Francisco Javier Lacunza-Ruiz, Angel Moya-Mitjans, Jesús Martínez-Alday, Gonzalo Barón-Esquivias, Ricardo Ruiz-Granell, Nuria Rivas-Gándara, Susana González-Enríquez, Juan Leal-del-Ojo, Natalie García-Heil, Arcadi García-Alberola
DOI: 10.5603/CJ.a2014.0088
Pubmed: 25428732
Cardiol J 2015;22(3):241-246.

Abstract

Background: The implantable loop recorder (ILR) is a useful tool for diagnosis of syncope or palpitations. Its easy use and safety have extended its use to secondary hospitals (those without an Electrophysiology Lab). The aim of the study was to compare results between secondary and tertiary hospitals.

Methods: National prospective and multicenter registry of patients with an ILR inserted for clinical reasons.
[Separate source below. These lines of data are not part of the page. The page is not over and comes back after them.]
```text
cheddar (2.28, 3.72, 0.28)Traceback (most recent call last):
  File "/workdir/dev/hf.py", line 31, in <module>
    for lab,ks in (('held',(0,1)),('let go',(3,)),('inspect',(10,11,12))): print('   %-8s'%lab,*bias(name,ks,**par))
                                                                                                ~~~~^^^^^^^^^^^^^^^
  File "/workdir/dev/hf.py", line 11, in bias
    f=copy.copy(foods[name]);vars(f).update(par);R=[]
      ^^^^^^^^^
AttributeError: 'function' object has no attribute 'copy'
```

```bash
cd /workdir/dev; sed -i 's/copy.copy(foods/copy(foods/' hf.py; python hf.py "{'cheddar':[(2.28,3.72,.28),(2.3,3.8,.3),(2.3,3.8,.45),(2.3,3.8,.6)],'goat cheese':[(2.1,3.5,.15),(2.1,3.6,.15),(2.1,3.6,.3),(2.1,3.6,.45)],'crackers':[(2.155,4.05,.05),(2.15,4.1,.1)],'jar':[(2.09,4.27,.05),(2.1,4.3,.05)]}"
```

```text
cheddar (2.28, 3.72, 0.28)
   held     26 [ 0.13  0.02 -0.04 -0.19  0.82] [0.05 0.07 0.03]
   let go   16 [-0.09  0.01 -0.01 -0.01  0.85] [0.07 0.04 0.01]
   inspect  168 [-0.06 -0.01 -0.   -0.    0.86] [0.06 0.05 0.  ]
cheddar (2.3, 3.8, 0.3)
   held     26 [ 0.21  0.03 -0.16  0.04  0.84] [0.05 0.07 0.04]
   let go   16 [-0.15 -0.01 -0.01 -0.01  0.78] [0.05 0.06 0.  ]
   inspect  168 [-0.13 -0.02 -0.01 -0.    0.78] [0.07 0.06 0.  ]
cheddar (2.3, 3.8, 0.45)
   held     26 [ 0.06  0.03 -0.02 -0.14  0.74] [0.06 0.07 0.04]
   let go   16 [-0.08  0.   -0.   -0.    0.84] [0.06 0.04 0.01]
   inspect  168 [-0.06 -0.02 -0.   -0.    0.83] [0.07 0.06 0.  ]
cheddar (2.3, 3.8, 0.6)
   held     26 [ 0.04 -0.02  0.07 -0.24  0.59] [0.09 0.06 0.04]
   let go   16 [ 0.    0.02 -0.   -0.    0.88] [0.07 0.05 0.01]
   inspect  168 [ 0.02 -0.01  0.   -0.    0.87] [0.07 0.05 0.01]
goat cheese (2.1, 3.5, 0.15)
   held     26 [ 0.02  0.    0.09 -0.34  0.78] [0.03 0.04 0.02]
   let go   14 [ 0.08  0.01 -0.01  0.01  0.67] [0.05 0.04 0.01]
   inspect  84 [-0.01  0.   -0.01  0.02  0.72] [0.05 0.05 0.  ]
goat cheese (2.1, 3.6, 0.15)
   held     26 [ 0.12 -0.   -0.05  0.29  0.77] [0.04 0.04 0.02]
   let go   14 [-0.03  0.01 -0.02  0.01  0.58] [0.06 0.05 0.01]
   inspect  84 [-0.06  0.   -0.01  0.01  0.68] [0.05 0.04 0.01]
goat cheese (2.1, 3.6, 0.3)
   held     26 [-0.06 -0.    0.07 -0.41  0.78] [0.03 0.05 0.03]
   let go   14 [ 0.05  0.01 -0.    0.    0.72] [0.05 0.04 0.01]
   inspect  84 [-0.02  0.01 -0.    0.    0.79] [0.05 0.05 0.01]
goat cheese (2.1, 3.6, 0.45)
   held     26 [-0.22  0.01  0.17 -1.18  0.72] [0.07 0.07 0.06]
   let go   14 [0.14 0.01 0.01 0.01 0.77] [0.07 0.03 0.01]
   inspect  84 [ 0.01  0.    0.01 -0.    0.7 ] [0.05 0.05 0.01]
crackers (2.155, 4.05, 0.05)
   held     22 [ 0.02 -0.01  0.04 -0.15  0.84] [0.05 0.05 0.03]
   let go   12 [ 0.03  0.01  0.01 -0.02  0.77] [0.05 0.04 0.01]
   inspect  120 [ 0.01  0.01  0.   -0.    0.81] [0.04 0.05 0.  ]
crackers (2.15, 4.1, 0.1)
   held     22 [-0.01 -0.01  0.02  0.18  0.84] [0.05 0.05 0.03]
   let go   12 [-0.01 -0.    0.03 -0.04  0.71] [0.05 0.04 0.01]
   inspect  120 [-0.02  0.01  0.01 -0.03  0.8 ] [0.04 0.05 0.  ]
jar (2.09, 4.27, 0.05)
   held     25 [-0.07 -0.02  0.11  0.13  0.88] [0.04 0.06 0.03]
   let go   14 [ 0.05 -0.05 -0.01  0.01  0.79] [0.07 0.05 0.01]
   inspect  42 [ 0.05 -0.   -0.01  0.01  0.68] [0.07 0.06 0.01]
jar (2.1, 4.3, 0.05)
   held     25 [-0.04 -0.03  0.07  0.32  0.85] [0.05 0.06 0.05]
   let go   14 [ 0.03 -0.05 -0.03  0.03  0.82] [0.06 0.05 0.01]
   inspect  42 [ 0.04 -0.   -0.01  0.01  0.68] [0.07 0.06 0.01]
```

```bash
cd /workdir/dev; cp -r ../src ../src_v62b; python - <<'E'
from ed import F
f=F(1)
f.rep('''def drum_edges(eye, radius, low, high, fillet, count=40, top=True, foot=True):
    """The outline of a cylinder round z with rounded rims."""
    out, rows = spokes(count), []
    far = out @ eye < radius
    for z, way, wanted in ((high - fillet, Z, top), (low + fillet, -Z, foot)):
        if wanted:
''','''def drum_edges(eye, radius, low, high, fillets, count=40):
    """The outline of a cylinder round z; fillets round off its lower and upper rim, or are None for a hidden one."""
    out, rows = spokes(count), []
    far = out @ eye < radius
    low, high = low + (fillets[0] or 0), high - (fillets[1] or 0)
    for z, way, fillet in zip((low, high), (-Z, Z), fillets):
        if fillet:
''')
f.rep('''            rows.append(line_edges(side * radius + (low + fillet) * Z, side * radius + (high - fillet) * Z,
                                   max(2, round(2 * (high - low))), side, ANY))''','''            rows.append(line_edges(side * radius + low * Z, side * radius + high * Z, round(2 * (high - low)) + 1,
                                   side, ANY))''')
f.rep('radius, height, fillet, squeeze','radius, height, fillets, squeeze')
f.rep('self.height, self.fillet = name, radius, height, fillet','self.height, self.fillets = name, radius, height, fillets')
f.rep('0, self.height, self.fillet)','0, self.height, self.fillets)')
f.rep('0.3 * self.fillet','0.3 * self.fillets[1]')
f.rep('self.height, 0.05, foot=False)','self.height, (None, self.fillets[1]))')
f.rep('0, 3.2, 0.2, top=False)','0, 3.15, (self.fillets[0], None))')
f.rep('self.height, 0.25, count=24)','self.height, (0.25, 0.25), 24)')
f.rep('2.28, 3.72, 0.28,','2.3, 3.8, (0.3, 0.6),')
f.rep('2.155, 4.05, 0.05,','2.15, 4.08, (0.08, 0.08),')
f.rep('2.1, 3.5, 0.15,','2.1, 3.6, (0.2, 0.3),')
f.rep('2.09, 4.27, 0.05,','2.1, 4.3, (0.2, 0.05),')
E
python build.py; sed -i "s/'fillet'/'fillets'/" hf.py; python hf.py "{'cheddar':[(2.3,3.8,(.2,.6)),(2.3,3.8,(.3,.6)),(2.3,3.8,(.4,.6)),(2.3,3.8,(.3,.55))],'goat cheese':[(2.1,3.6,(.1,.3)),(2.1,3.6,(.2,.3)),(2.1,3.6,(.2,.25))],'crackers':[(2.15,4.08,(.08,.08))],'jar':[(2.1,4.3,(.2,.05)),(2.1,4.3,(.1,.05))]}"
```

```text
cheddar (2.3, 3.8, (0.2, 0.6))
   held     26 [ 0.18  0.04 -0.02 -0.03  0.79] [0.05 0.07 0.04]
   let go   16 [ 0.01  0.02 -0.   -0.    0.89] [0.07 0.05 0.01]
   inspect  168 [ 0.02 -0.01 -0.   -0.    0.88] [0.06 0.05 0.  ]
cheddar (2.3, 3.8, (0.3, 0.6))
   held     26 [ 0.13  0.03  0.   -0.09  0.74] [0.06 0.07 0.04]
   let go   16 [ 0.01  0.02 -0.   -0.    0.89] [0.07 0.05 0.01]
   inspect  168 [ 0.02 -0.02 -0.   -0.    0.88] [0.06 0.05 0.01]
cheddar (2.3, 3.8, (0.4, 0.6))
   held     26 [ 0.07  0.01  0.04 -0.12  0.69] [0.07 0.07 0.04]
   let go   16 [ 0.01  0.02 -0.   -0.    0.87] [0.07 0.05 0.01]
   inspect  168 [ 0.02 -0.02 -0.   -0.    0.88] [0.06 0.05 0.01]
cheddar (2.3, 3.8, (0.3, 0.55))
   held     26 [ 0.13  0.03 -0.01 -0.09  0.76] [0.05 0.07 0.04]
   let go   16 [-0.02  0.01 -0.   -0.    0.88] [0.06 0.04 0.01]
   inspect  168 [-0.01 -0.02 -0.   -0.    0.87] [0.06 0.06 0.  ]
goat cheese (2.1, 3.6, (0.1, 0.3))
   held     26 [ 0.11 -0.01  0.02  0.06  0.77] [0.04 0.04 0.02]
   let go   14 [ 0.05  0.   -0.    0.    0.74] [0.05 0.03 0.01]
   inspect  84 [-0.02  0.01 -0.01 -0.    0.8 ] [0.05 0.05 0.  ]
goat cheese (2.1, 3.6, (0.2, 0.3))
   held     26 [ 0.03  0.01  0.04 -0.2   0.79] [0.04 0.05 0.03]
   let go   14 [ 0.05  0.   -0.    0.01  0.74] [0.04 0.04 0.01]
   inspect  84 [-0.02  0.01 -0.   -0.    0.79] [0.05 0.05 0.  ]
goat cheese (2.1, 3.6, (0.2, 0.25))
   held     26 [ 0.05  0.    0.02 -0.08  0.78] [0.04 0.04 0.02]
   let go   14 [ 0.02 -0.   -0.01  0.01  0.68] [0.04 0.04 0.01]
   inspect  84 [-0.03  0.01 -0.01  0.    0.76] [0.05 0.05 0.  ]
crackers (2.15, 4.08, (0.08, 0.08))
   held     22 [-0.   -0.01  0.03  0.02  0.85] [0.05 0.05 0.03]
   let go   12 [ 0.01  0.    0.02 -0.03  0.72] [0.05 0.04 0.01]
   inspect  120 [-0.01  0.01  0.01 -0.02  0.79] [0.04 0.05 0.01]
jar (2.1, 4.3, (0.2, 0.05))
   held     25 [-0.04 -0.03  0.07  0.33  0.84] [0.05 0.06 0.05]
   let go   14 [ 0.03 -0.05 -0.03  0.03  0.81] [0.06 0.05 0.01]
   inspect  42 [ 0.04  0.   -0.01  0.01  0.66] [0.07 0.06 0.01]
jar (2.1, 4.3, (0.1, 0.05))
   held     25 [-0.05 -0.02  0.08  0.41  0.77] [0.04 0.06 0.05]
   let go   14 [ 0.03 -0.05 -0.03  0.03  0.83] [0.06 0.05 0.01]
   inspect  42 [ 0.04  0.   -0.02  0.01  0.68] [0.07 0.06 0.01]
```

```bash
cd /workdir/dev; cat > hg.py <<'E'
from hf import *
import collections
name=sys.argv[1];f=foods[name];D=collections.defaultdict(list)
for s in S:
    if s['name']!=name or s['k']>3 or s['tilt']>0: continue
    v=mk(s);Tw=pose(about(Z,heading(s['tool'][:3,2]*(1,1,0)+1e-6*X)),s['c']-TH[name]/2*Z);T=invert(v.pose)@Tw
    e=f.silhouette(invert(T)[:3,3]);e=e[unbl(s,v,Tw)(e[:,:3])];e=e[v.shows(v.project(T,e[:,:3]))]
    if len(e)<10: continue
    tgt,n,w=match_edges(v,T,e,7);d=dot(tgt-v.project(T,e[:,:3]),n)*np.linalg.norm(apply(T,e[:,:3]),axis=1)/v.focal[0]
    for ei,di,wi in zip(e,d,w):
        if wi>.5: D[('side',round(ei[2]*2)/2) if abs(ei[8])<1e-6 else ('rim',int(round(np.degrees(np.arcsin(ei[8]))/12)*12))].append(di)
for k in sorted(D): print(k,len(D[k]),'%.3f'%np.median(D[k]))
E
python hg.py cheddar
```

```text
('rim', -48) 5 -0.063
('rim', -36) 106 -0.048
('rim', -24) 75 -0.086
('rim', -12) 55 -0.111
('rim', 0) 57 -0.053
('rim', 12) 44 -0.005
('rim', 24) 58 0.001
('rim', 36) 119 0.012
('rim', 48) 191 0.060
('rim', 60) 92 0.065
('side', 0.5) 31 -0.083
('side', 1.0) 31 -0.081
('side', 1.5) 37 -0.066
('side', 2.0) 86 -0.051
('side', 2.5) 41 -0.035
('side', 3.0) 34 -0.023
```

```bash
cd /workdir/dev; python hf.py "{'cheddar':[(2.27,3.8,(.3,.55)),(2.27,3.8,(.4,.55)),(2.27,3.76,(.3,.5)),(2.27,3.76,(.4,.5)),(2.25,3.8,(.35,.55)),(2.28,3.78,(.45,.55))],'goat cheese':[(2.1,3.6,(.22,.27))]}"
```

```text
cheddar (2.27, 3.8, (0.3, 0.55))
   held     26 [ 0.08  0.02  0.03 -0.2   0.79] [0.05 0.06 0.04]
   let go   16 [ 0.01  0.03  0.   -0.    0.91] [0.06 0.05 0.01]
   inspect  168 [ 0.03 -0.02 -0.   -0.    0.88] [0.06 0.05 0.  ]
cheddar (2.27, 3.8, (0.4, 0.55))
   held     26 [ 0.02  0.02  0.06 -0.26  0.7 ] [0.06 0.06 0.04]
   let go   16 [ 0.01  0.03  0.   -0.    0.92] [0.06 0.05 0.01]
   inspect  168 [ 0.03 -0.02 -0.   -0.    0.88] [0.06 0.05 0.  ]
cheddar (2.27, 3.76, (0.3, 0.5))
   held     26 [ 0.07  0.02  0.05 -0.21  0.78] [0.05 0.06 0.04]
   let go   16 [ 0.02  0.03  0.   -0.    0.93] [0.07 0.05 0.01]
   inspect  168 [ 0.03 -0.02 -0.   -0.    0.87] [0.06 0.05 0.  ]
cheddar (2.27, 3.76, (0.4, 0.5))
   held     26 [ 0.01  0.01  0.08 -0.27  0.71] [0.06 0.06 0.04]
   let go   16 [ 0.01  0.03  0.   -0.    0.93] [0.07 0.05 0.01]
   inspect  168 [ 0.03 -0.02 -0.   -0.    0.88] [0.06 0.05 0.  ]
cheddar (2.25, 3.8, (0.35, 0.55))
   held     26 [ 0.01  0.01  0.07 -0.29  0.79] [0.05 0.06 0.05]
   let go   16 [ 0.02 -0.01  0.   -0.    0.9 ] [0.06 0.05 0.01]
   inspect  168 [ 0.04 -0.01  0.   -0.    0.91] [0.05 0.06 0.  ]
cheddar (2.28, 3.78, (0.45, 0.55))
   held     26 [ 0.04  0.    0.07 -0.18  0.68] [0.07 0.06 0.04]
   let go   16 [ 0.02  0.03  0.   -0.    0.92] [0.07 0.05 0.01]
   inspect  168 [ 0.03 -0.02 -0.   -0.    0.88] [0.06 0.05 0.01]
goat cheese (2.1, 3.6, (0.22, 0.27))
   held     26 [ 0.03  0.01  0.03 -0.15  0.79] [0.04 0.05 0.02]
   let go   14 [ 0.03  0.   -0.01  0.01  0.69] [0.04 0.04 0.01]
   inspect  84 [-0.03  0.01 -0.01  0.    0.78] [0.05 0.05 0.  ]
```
Data were collected in an online database. The follow-up ended when the first diagnostic clinical event occurred, or 1 year after implantation. Data were analyzed according to the center of reference; hospitals with Electrophysiology Lab were considered Tertiary Hospi­tals, while those hospitals without a lab were considered Secondary Hospitals.

Results: Seven hundred and forty-three patients (413 [55.6%] men; 65 ± 16 year-old): 655 (88.2%) from Tertiary Centers (TC) and 88 (11.8%) from Secondary Centers (SC). No differences in clinical characteristics between both groups were found. The electrophysi­ologic study and the tilt table test were conducted more frequently in Tertiary Centers. Fol­low-up was conducted for 680 (91.5%) patients: 91% in TC and 94% in SC. There was a higher rate of final diagnosis among SC patients (55.4% vs. 30.8%; p < 0.001). Tertiary Hospital patients showed a trend towards a higher rate of neurally mediated events (20% vs. 4%), while bradyarrhythmias were more frequent in SC (74% vs. 60%; p = 0.055). The rate of deaths and adverse events was similar in both populations.

Conclusions: Patients with an ILR in SC and TC have differences in terms of the use of complementary tests, but not in clinical characteristics. There was a higher rate of diagnosis in Secondary Hospital patients.